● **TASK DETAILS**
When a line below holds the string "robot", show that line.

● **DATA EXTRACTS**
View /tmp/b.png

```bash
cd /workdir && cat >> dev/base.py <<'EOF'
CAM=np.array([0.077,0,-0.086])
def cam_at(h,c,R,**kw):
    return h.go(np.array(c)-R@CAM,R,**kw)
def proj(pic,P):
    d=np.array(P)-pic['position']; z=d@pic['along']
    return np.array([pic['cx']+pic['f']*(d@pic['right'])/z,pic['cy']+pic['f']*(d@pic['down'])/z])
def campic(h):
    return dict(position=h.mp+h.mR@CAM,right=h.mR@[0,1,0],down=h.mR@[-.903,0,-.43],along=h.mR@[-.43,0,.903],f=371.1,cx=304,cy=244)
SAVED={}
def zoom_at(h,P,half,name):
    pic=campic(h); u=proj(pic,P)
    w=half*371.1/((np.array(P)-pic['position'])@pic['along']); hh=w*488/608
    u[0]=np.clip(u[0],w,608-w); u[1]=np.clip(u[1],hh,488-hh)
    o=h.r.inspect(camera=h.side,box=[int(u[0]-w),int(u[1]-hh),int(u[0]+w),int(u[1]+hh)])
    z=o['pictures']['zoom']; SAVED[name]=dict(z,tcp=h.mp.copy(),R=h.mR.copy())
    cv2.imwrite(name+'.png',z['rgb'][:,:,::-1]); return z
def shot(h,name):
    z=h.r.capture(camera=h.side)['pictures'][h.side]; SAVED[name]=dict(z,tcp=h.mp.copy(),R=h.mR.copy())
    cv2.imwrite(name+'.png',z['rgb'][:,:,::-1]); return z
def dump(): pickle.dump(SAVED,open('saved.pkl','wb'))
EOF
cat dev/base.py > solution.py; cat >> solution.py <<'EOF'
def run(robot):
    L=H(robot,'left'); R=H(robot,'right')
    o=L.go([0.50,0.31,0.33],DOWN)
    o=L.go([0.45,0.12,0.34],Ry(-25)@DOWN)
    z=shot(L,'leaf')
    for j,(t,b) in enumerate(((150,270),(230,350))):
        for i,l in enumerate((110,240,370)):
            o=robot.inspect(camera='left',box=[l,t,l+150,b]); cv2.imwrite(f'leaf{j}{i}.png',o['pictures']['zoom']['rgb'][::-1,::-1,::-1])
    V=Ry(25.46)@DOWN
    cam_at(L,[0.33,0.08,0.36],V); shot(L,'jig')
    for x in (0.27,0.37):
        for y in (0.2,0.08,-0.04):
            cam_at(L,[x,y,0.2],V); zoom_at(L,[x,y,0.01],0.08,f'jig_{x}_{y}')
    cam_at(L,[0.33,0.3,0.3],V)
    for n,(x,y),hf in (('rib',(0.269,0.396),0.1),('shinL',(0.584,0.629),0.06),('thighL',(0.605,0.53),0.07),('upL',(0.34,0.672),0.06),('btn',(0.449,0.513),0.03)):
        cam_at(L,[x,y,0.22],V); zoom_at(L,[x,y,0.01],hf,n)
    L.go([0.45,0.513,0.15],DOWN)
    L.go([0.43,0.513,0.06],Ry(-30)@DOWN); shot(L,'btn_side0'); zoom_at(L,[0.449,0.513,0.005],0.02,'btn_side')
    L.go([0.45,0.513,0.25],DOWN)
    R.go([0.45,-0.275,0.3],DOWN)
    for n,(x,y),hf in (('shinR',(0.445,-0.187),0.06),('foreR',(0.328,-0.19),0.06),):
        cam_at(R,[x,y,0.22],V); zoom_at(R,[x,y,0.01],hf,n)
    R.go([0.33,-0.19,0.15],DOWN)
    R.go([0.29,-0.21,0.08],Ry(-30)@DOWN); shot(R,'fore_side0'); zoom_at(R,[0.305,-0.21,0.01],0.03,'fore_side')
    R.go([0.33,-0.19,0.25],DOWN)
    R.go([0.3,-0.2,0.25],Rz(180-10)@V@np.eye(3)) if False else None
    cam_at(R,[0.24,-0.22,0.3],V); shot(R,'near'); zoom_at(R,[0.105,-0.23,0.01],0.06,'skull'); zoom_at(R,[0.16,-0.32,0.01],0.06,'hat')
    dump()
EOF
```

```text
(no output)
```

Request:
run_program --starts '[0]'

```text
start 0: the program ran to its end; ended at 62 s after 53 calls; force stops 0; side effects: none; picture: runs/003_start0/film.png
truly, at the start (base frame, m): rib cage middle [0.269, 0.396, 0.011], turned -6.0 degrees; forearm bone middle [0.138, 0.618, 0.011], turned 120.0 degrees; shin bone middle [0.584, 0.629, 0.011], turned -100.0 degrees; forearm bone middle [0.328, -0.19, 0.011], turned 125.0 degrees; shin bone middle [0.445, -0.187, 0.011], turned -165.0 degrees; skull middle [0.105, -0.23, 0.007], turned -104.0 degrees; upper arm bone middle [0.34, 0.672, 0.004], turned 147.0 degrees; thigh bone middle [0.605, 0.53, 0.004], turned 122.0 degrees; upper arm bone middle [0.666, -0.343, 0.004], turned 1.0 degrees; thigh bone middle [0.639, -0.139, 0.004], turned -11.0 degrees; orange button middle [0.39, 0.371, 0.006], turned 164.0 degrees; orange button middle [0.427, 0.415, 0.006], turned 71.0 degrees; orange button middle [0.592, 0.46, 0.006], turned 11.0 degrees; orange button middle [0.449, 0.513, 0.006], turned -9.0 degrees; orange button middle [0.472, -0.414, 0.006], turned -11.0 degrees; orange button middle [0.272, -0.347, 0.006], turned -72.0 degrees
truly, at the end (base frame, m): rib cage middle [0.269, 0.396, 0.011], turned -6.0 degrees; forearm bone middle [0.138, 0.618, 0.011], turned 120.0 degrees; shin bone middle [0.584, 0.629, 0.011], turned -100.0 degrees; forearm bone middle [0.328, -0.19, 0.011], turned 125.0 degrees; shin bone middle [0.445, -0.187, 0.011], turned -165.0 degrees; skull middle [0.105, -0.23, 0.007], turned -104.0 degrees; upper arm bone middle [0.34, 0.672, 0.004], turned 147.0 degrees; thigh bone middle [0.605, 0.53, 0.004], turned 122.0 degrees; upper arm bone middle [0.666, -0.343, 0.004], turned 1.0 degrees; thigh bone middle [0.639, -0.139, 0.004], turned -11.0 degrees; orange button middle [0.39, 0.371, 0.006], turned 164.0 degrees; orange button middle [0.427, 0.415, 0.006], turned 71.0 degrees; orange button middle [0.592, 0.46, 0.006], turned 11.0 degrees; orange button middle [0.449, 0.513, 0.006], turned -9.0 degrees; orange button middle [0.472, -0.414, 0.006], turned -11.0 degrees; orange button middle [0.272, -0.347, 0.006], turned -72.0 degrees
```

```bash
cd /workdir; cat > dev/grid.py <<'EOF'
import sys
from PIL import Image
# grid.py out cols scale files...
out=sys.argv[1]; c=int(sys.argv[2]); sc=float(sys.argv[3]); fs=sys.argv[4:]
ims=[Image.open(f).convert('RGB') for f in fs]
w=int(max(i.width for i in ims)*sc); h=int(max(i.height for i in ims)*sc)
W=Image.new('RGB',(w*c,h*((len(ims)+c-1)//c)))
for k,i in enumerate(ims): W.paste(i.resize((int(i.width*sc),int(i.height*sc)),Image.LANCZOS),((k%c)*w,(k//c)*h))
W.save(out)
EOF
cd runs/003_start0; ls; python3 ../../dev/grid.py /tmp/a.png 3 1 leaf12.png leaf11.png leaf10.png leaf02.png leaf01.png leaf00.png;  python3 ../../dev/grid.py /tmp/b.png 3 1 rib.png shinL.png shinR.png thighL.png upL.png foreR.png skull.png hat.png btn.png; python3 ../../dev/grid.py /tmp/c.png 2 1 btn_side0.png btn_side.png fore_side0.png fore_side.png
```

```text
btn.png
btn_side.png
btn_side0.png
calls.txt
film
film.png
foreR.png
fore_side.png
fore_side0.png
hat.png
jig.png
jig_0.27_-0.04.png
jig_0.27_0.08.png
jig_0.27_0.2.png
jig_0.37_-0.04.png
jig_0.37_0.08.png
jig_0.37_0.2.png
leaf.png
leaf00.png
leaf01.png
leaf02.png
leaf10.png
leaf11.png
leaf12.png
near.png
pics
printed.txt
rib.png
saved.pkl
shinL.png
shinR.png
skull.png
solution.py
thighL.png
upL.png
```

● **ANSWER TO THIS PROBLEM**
def run(robot):
    L=H(robot,'left'); R=H(robot,'right')
            o=robot.inspect(camera='left',box=[l,t,l+150,b]); cv2.imwrite(f'leaf{j}{i}.png',o['pictures']['zoom']['rgb'][::-1,::-1,::-1])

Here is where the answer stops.